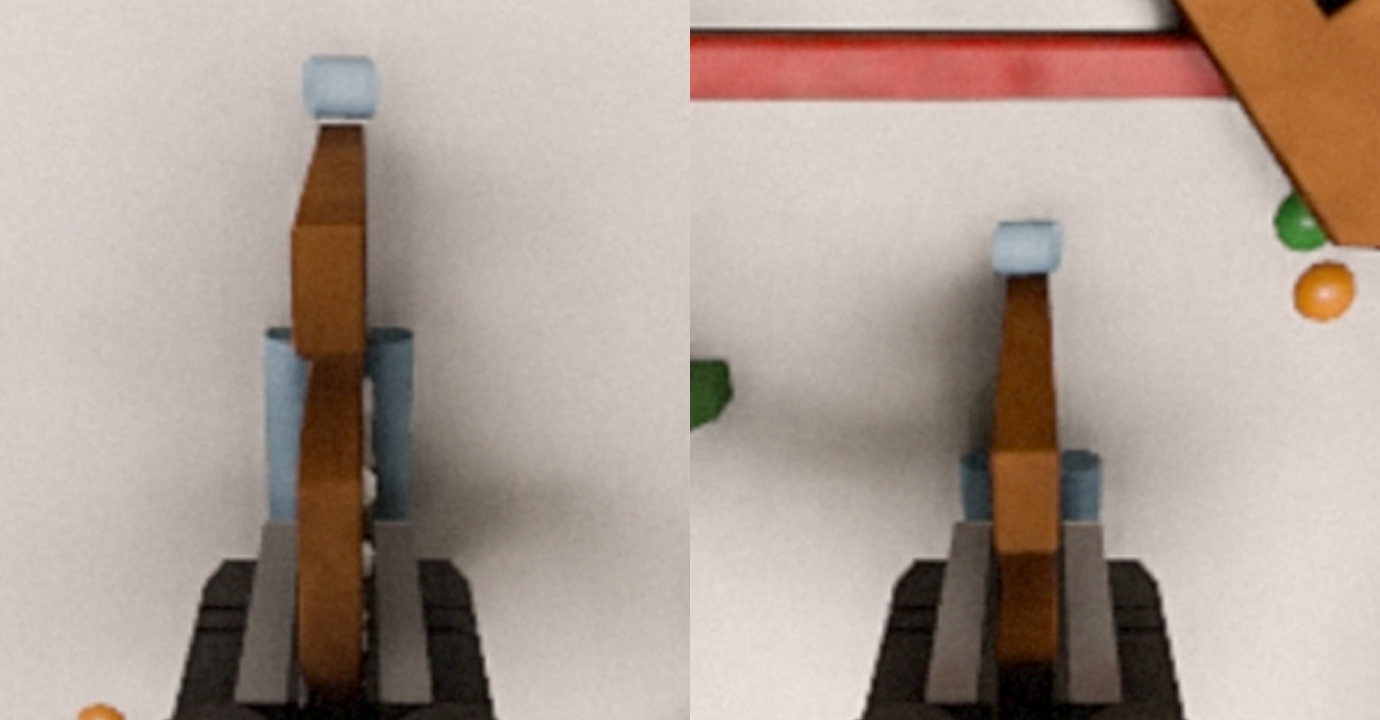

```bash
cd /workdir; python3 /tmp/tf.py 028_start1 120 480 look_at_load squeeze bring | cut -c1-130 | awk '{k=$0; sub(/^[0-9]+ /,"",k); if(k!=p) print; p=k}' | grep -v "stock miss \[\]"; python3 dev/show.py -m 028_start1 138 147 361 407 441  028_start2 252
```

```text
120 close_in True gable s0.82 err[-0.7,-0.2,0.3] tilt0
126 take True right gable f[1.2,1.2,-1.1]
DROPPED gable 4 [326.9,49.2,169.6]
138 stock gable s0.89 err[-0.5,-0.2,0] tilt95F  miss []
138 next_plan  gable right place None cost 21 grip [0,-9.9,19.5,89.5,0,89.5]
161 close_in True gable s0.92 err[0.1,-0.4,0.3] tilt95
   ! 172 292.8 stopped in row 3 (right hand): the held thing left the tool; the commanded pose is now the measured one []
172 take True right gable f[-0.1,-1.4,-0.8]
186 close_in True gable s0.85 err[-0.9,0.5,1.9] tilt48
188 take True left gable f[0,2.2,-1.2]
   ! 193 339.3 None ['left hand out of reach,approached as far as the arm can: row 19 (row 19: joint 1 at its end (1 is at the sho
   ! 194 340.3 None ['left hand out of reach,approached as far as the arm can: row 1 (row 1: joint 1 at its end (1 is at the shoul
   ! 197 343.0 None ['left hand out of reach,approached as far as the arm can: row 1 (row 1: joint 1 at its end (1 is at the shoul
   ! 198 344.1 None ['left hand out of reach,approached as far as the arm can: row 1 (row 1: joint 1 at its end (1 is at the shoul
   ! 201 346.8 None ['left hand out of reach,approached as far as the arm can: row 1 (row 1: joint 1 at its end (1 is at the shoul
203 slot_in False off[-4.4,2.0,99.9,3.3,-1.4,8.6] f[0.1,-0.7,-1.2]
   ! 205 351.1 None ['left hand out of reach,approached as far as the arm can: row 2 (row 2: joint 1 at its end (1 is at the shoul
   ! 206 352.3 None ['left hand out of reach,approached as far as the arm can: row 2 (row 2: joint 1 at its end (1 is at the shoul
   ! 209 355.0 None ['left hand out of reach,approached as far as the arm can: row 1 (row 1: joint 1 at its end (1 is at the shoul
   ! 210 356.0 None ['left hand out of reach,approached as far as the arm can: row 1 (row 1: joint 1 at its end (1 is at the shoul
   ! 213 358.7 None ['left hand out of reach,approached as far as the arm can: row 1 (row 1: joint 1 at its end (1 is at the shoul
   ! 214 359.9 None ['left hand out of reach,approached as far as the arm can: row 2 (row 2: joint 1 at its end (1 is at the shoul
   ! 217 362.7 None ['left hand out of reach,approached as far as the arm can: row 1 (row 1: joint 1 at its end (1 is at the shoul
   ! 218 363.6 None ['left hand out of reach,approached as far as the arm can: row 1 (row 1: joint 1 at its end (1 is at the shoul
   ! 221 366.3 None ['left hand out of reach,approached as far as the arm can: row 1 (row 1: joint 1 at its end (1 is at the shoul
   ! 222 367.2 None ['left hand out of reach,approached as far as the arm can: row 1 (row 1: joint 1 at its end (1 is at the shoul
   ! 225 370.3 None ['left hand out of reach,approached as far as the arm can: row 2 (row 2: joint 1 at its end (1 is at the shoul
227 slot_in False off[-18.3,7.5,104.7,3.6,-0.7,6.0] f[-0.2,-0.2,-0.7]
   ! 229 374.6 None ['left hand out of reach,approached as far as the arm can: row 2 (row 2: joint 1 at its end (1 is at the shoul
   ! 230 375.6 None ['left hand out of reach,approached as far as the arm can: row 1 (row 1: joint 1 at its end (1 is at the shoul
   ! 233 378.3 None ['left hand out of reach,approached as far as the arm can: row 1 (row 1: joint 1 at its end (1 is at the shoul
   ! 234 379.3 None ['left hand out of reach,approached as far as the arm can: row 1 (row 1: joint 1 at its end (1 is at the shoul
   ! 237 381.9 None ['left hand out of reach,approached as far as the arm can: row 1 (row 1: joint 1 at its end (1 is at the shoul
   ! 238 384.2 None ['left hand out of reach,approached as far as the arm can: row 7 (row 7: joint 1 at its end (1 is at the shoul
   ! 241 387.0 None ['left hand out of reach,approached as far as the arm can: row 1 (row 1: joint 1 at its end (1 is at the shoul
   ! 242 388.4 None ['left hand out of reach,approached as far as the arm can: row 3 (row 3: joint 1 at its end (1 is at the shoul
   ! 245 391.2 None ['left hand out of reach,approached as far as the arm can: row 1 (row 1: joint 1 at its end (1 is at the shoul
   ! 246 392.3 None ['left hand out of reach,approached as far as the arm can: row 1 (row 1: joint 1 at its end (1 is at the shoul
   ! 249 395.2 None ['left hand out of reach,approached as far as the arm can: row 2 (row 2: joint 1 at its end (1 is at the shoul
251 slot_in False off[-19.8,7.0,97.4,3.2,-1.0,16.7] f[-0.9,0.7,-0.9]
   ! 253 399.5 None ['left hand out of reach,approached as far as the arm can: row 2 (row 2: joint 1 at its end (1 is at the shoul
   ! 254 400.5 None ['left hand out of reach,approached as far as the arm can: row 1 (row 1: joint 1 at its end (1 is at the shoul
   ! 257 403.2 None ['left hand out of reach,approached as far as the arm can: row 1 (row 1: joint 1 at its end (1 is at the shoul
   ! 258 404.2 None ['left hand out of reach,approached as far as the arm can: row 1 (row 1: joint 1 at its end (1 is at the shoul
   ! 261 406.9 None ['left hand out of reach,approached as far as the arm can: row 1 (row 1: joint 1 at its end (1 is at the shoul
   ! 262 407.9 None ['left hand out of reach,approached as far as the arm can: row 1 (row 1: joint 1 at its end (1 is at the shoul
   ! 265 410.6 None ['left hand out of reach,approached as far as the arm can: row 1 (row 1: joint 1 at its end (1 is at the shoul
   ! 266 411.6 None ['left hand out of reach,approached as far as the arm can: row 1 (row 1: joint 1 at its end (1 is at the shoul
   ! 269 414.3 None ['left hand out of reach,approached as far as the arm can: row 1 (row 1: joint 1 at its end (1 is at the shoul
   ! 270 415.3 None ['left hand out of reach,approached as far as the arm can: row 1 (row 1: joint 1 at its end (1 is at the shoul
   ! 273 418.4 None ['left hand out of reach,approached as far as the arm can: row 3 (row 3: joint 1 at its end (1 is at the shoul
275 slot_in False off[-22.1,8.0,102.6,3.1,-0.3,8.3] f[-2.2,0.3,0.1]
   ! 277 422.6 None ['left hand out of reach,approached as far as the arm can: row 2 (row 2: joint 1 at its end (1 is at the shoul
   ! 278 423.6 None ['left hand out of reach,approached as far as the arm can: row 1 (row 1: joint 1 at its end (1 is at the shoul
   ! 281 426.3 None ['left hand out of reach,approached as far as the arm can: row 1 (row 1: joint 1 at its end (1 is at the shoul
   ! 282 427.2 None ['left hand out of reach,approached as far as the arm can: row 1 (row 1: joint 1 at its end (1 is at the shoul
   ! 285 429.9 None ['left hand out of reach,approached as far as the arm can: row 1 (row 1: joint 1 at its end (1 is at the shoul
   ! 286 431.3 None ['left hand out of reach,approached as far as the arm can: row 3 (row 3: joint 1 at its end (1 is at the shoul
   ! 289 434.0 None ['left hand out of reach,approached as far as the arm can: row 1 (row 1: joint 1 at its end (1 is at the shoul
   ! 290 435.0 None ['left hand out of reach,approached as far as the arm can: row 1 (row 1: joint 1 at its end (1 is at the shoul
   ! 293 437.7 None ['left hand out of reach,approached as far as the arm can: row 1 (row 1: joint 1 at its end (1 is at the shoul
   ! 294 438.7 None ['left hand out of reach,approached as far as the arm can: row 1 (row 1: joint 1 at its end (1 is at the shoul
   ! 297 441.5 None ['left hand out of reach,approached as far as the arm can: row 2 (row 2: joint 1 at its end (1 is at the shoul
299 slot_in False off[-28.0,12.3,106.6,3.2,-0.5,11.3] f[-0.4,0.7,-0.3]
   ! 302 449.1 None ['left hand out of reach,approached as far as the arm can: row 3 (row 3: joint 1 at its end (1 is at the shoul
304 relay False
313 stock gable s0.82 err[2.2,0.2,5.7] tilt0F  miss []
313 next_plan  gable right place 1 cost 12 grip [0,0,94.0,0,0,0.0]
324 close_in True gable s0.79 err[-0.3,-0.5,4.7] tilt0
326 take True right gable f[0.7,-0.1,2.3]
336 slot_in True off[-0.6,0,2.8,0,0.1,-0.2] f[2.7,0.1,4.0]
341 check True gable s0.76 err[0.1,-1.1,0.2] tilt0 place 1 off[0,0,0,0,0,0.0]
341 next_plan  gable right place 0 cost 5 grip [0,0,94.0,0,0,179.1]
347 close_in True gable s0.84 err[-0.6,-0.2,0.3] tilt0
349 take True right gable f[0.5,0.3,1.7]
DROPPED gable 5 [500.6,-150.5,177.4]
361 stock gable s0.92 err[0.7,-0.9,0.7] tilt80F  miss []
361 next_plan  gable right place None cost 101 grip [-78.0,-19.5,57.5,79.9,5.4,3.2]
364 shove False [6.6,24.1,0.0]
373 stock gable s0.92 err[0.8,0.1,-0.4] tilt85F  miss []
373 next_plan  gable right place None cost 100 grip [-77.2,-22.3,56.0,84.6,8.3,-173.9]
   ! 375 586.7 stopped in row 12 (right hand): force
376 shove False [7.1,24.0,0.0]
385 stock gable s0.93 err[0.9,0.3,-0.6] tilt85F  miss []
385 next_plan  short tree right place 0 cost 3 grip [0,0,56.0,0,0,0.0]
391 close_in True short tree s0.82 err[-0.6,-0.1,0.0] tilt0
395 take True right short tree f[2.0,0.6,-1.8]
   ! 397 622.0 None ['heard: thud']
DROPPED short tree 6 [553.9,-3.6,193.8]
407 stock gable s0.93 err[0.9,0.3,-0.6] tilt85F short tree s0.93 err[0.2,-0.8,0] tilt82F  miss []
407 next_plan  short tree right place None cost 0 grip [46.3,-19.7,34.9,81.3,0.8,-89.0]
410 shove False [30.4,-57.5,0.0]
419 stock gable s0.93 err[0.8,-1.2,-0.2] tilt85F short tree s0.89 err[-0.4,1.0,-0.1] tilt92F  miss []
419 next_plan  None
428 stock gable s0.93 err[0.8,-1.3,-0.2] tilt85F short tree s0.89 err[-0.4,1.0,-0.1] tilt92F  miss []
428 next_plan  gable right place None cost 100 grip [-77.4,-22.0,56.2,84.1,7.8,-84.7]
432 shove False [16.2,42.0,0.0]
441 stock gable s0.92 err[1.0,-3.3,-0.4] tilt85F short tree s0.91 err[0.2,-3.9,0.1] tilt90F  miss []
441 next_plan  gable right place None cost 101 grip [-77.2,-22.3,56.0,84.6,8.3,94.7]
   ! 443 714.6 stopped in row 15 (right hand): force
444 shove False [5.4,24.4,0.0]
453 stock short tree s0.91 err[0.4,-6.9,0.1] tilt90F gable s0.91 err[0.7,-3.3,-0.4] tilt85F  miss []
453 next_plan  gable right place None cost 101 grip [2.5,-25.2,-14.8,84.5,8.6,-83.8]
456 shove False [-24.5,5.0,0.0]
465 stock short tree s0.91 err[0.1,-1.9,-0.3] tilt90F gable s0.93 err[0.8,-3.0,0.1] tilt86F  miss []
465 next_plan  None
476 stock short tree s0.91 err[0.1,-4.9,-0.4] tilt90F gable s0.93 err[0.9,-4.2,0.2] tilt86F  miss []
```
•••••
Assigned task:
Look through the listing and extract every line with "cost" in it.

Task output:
138 next_plan  gable right place None cost 21 grip [0,-9.9,19.5,89.5,0,89.5]
313 next_plan  gable right place 1 cost 12 grip [0,0,94.0,0,0,0.0]
341 next_plan  gable right place 0 cost 5 grip [0,0,94.0,0,0,179.1]
361 next_plan  gable right place None cost 101 grip [-78.0,-19.5,57.5,79.9,5.4,3.2]
373 next_plan  gable right place None cost 100 grip [-77.2,-22.3,56.0,84.6,8.3,-173.9]
385 next_plan  short tree right place 0 cost 3 grip [0,0,56.0,0,0,0.0]
407 next_plan  short tree right place None cost 0 grip [46.3,-19.7,34.9,81.3,0.8,-89.0]
428 next_plan  gable right place None cost 100 grip [-77.4,-22.0,56.2,84.1,7.8,-84.7]
441 next_plan  gable right place None cost 101 grip [-77.2,-22.3,56.0,84.6,8.3,94.7]
453 next_plan  gable right place None cost 101 grip [2.5,-25.2,-14.8,84.5,8.6,-83.8]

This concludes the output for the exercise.